Rom, während der deutschen Besatzung von September 1943 bis Juni 1944. In Wahrheit dient die Arbeit Regisseur und Darstellern vor allem als Alibi: Sie schützen sich vor einem Umzugsbefehl der Faschisten nach Venedig. Die Dreharbeiten ziehen sich immer weiter in die Länge, die Crew wächst von Tag zu Tag um weitere auf der Flucht befindliche "Schauspieler" an, gleichzeitig wird die Lage immer bedrohlicher.

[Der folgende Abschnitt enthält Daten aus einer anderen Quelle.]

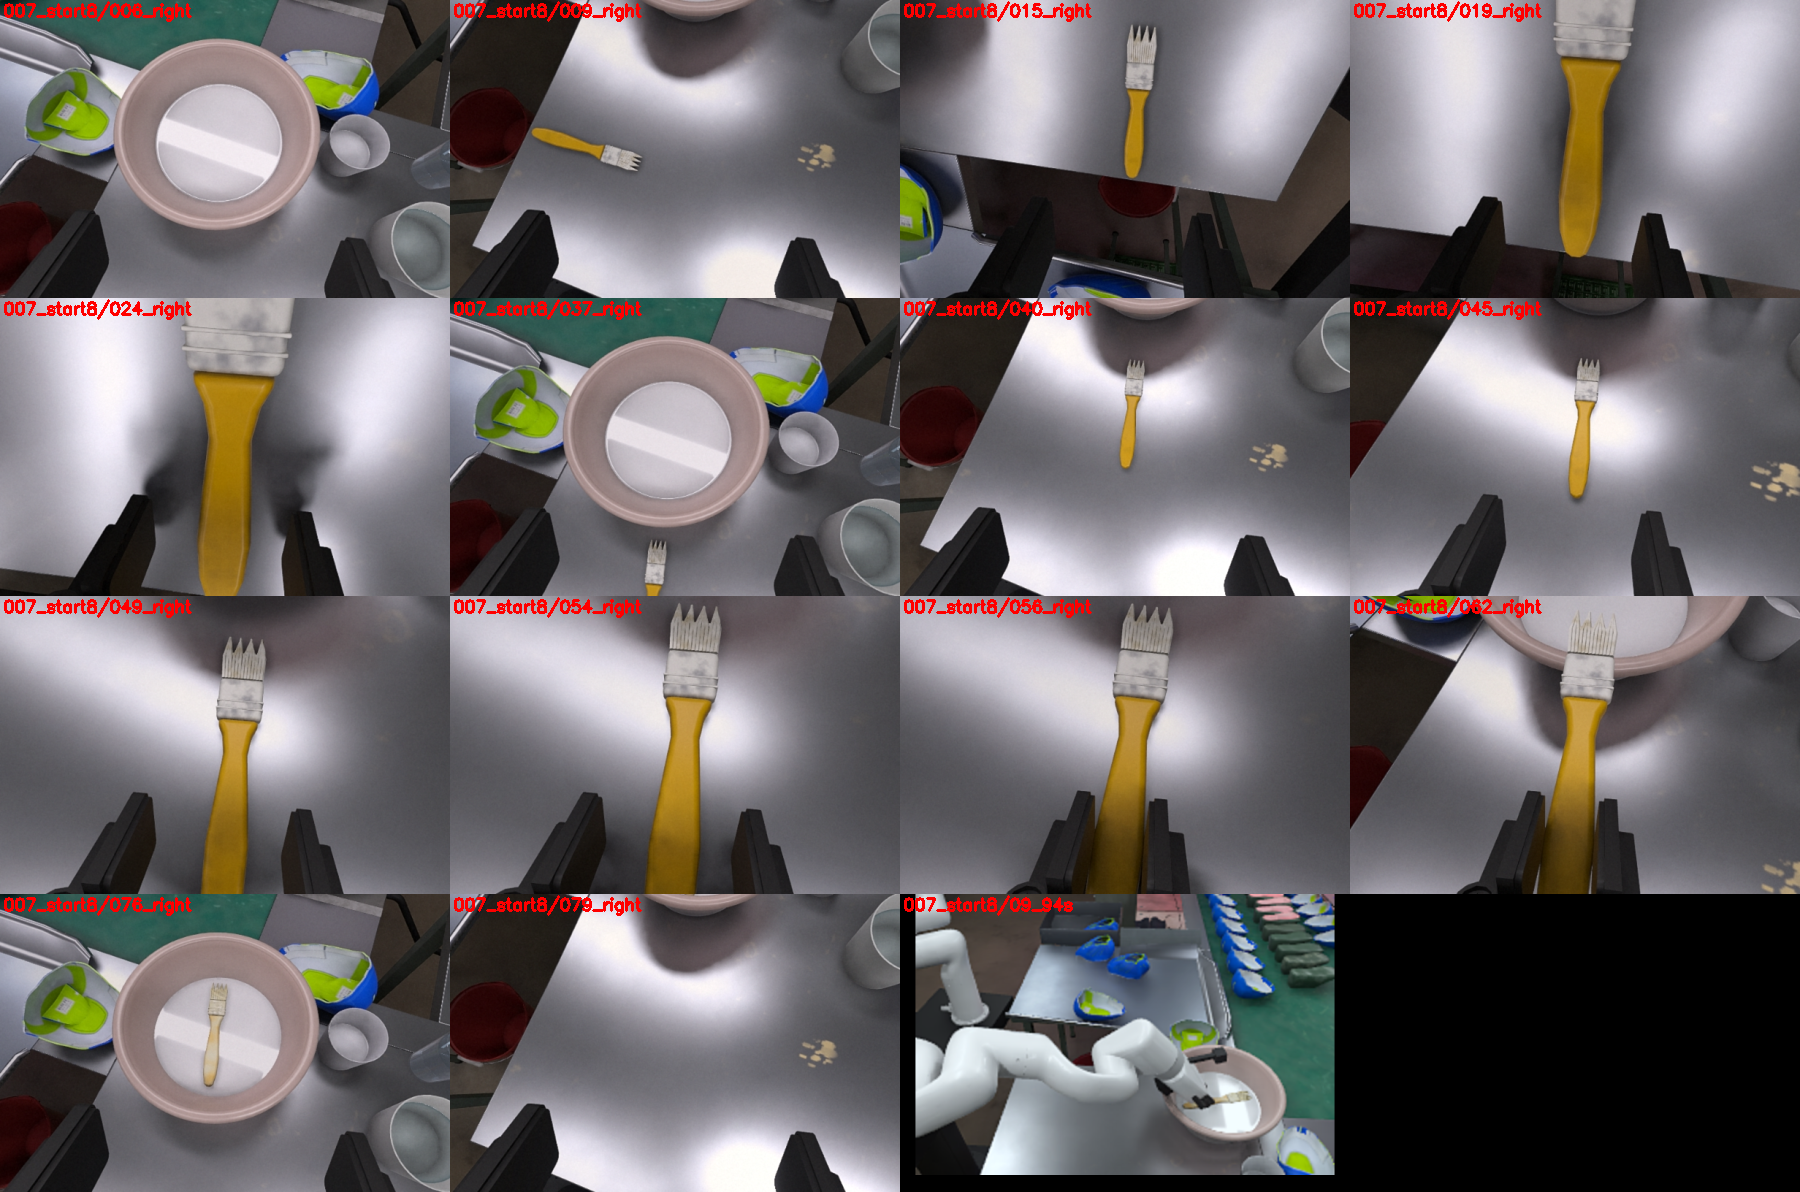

Neben der erfolgreichen Diva Elena ist der Regisseur immer mehr beeindruckt von den Gesichtern und Gesten der Komparsen und entdeckt eine neue Art des Filmemachens.

Regie: Maurizio Ponzi
Drehbuch: Maurizio Ponzi, Piero Spila, Stefano Tummolini
Kamera: Luigi Verga
Produktion: Giuseppe Di Palma für Cinemart
Darsteller: Giuliana De Sio (Elena Monti), Giulio Scarpati (Giovanni Forti), Filippo Nigro (Andrea Gautieri), Andrea Di Stefano (Primo Ratelli), Damiano Andriano (Silvio), Francesca Perini (Gabriella)

Italien 2005
118 Minuten, OmdtU

Ich habe mich von einem Ereignis in der Karriere des Regisseurs Vittorio De Sica inspirieren lassen, allerdings ohne den Anspruch, historische Fakten zu rekonstruieren. Ich nehme es als Anstoß, mich einerseits mit dem Übergang vom regimetreuen Film zum Neorealismus zu befassen, andererseits aber von Gefühlen und von Wandlungsprozessen zu erzählen. Indem sich das Kino ändert, ändern sich auch die Menschen. Die Dramatik der Situation zwingt alle Betroffenen zu einem Reifeprozeß und dazu, Verantwortung zu übernehmen.
Maurizio Ponzi

1943 müssen sich viele römische Regisseure entscheiden, ob sie bereit sind, von Cinecittà (Rom) nach Cinevillaggio (Venedig) umzuziehen, um ihre Arbeit in Norditalien fortsetzen zu können. Die Geschichte von A LUCI SPENTE erinnert stark an die von Vittorio De Sica, der mit Unterstützung des Vatikans den Film La porta del cielo realisieren konnte und dessen Truppe Tag für Tag um weitere Mitglieder anwuchs, um sich auf diese Weise unauffällig dem Befehl des Regimes zu entziehen. Heraufbeschworen wird ein heldenhaftes und umstrittenes Kapitel des italienischen Films, in dem Heldentum und Opportunismus häufig nicht leicht auseinanderzuhalten sind; Zivilcourage und der Mut des Einzelnen berühren und beeinflussen dabei den künstlerischen Schaffensprozeß. A LUCI SPENTE ist ein gutes Beispiel für einen Film über das Filmemachen mit einem hochqualifizierten und eingespielten Cast, der gleichzeitig am Beispiel des Film-Milieus Zeugnis ablegen möchte über unsere nicht immer glanzvolle antifaschistische Vergangenheit.